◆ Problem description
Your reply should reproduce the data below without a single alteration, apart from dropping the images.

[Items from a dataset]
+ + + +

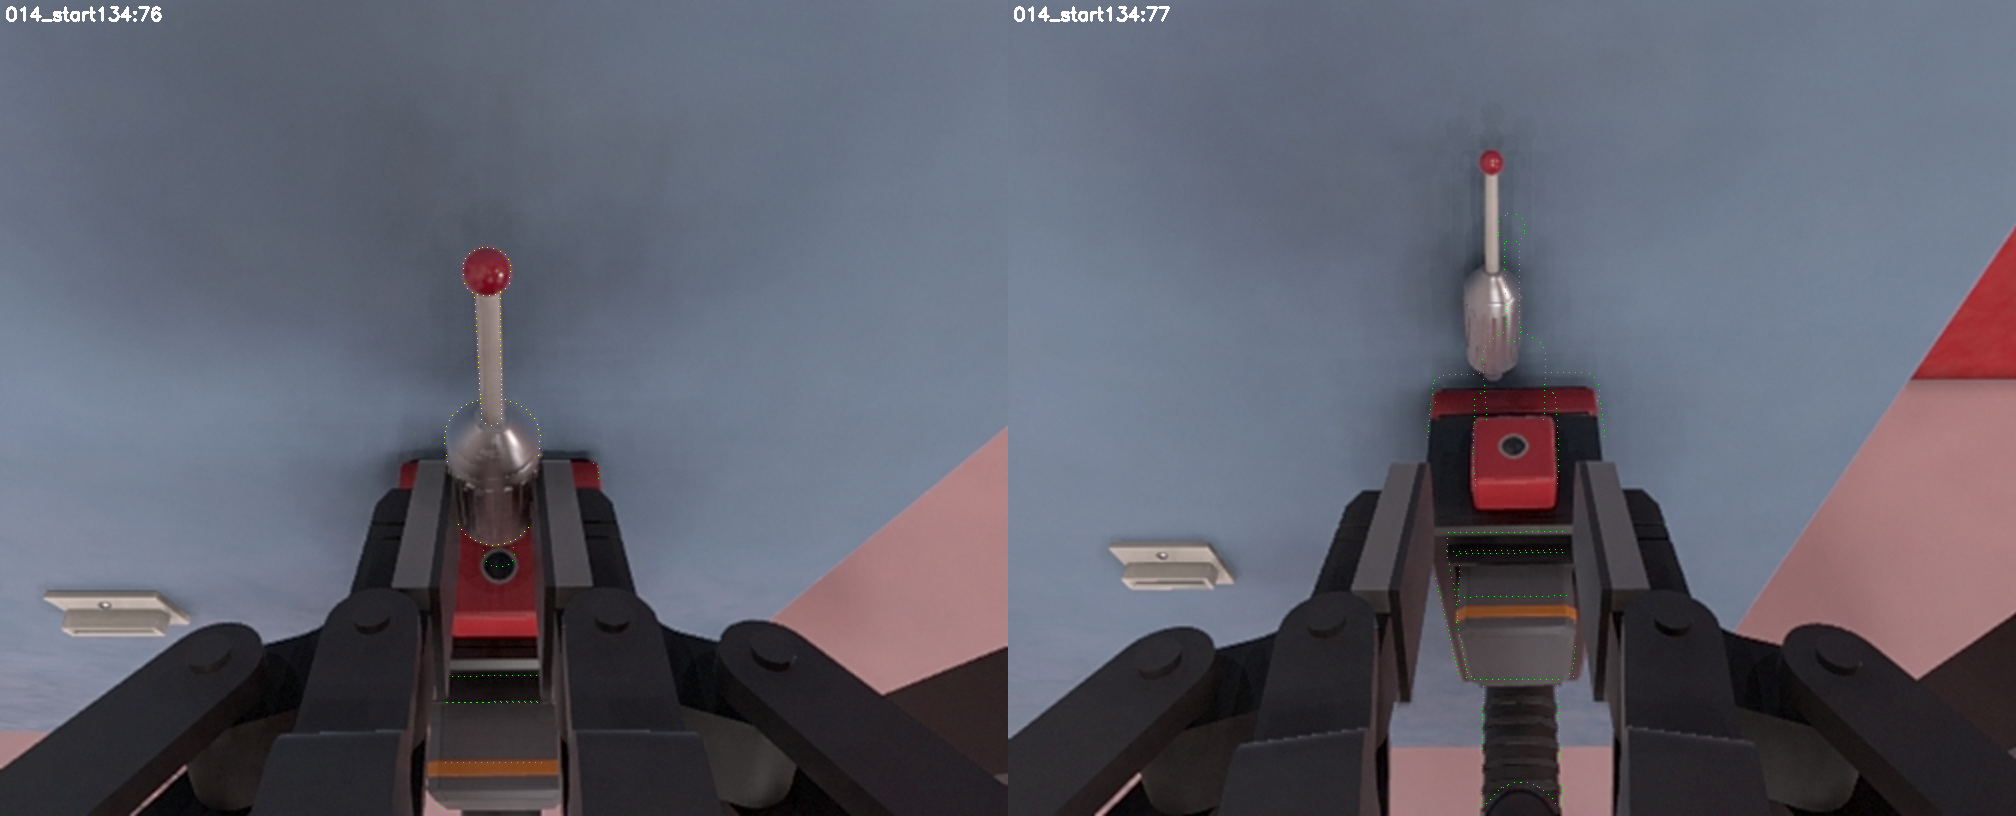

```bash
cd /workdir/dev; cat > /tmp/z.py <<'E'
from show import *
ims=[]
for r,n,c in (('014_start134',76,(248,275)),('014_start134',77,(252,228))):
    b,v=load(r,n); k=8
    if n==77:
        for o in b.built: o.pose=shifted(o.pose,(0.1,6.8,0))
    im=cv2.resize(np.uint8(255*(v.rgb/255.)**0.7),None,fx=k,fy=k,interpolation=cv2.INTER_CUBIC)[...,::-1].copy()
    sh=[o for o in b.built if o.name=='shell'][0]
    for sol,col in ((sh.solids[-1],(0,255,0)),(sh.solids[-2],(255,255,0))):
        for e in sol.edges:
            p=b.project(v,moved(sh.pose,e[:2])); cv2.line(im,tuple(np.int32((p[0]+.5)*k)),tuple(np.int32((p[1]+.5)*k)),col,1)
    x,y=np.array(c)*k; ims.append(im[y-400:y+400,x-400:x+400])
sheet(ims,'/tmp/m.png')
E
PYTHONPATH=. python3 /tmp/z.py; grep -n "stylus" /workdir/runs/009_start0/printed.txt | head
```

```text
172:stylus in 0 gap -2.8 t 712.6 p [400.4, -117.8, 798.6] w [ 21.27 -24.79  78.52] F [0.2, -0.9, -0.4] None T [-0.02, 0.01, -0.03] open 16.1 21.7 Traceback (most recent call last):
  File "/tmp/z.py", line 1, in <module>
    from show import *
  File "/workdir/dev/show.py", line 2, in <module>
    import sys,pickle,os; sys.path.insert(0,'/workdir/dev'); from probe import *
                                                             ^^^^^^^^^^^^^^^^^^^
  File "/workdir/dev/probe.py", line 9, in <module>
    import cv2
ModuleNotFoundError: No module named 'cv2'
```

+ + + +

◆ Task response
```bash
cd /workdir/dev; cat > /tmp/z.py <<'E'
from show import *
ims=[]
for r,n,c in (('014_start134',76,(248,275)),('014_start134',77,(252,228))):
    b,v=load(r,n); k=8
    if n==77:
        for o in b.built: o.pose=shifted(o.pose,(0.1,6.8,0))
    im=cv2.resize(np.uint8(255*(v.rgb/255.)**0.7),None,fx=k,fy=k,interpolation=cv2.INTER_CUBIC)[...,::-1].copy()
    sh=[o for o in b.built if o.name=='shell'][0]
    for sol,col in ((sh.solids[-1],(0,255,0)),(sh.solids[-2],(255,255,0))):
        for e in sol.edges:
            p=b.project(v,moved(sh.pose,e[:2])); cv2.line(im,tuple(np.int32((p[0]+.5)*k)),tuple(np.int32((p[1]+.5)*k)),col,1)
    x,y=np.array(c)*k; ims.append(im[y-400:y+400,x-400:x+400])
sheet(ims,'/tmp/m.png')
E
PYTHONPATH=. python3 /tmp/z.py; grep -n "stylus" /workdir/runs/009_start0/printed.txt | head
```

```text
172:stylus in 0 gap -2.8 t 712.6 p [400.4, -117.8, 798.6] w [ 21.27 -24.79  78.52] F [0.2, -0.9, -0.4] None T [-0.02, 0.01, -0.03] open 16.1 21.7 Traceback (most recent call last):
  File "/tmp/z.py", line 1, in <module>
    from show import *
  File "/workdir/dev/show.py", line 2, in <module>
    import sys,pickle,os; sys.path.insert(0,'/workdir/dev'); from probe import *
                                                             ^^^^^^^^^^^^^^^^^^^
  File "/workdir/dev/probe.py", line 9, in <module>
    import cv2
ModuleNotFoundError: No module named 'cv2'
```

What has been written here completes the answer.